Même constat pour la très prometteuse Kamala Harris qui a joué sur son antagonisme affiché envers Donald Trump pour rattraper son retard dans les sondages, en vain. Onze mois après avoir lancé sa campagne électorale en grande pompe devant 20.000 supporters, la sénatrice de Californie a dû abandonner son ambition de devenir la première femme noire à la Maison Blanche faute de fonds de campagne suffisants.
La surprise de cette campagne électorale est à attribuer sans aucun doute à Pete Buttigieg, maire de la petite ville de South Bend, en Indiana. Parfait inconnu au départ, il est parvenu, après des mois de campagne acharnée, à s’ériger en favori dans les intentions de vote de la primaire de l’Iowa, le premier scrutin de la primaire prévu pour le 3 février.
Grâce à un discours résolument centriste, notamment sur l’épineuse question de la couverture santé, le jeune Buttigieg, 37 ans seulement, a réussi à se présenter comme une alternative crédible à l’ancien président Joe Biden auprès des démocrates modérés.

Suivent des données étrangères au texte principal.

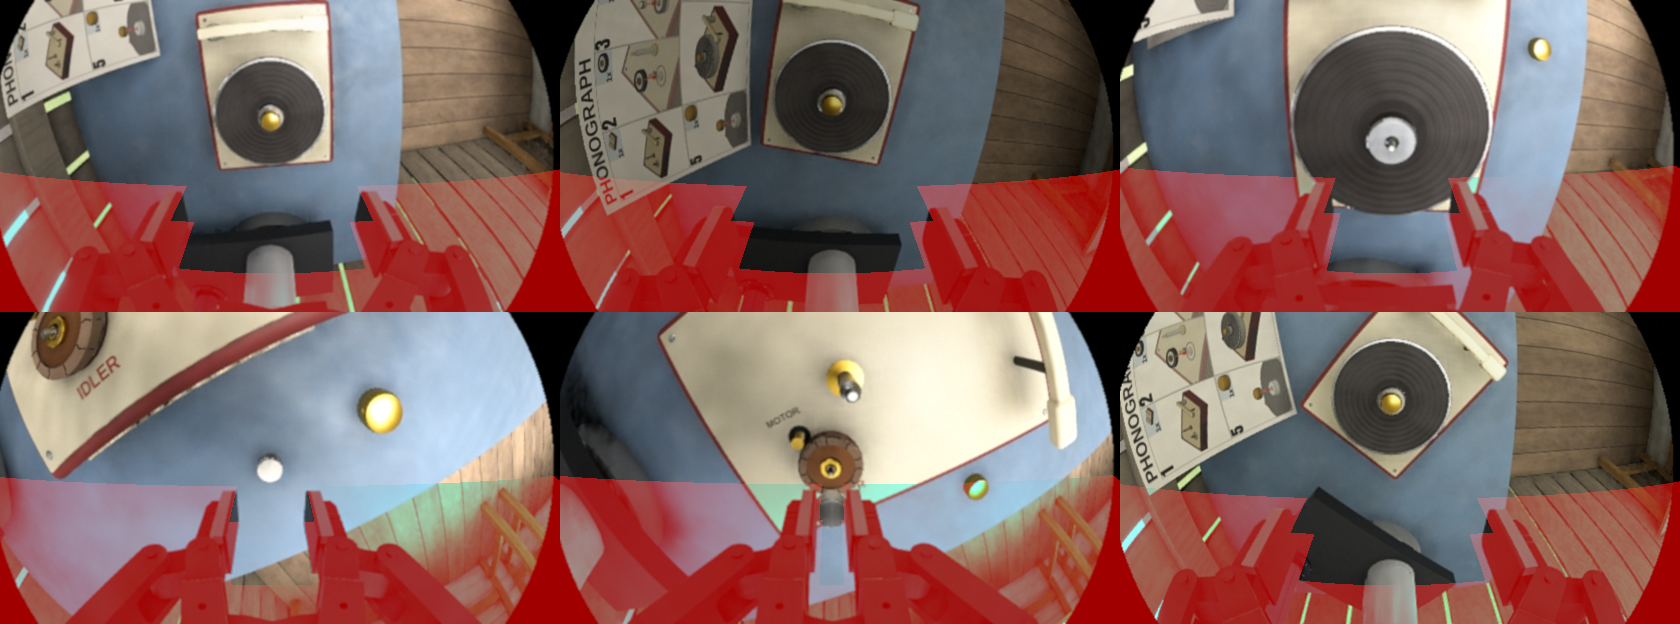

Véritable constante de cette primaire démocrate jusqu’à présent, Joe Biden est parvenu, malgré des performances inégales lors des débats, à maintenir intacte sa place de numéro 1 dans les sondages nationaux, même s’il a vu son avance de 19 points sur son premier poursuivant s’effriter au fil des mois pour se stabiliser entre 5 et 10%.
Plus à gauche, les sénateurs Bernie Sanders et Elizabeth Warren ont connu des fortunes diverses mais entameront 2020 ex-eaquo, avec un score situé entre 15 et 20% des intentions de vote.Si Bernie Sanders a vu ses scores dans les sondages quasiment inchangés depuis un an, Elizabeth Warren a bénéficié pendant des mois d’un véritable élan, passant de 5% à 27% dans les intentions de vote avant de retomber aux alentours de 18%.
La sénatrice du Massachusetts a su séduire de nombreux électeurs libéraux grâce notamment à ses plans de lutte contre la corruption et de suppression de la dette estudiantine. Toutefois, elle a été victime de son propre succès, ses adversaires ricochant sur son soutien pour la couverture santé universelle, jugé particulièrement onéreux.
Medicare for All est en effet l’une des questions les plus souvent évoquées lors des débats, et celle où les lignes sont les plus clairement creusées entre les nombreux prétendants à la Maison Blanche. D’un côté, Joe Biden, Pete Buttigieg, Corey Booker ou encore Amy Klobuchar sont partisans du renforcement de l’option publique en s’appuyant sur l’Affordable Care Act, dit "Obamacare", tout en permettant aux patients de maintenir leur assurance maladie privée, si tel est leur choix.
De l’autre, Bernie Sanders et Elizabeth Warren veulent mettre en place une couverture santé universelle en supprimant les assurances privées afin de réduire les coûts prohibitifs du système de santé américain, le tout accompagné de hausses d’impôts pour les plus riches.
Pour sa part, le milliardaire Michael Bloomberg, qui ne pourra pas participer au scrutin de l’Iowa en raison de son arrivée tardive dans la primaire, espère s’appuyer sur son immense fortune pour rattraper son retard grâce à une campagne de publicité tout azimut.
A deux mois du premier scrutin, entre Biden, Buttigieg, Sanders et Warren, beaucoup d'électeurs démocrates n'ont pas encore arrêté leur choix. Car pour bon nombre d'entre eux, si les différences des programmes politiques sont un facteur déterminant, le plus important reste toujours d'élire celui ou celle qui sera à même de priver l'actuel locataire de la Maison Blanche d'un second mandat. Une tâche loin d'être aisée.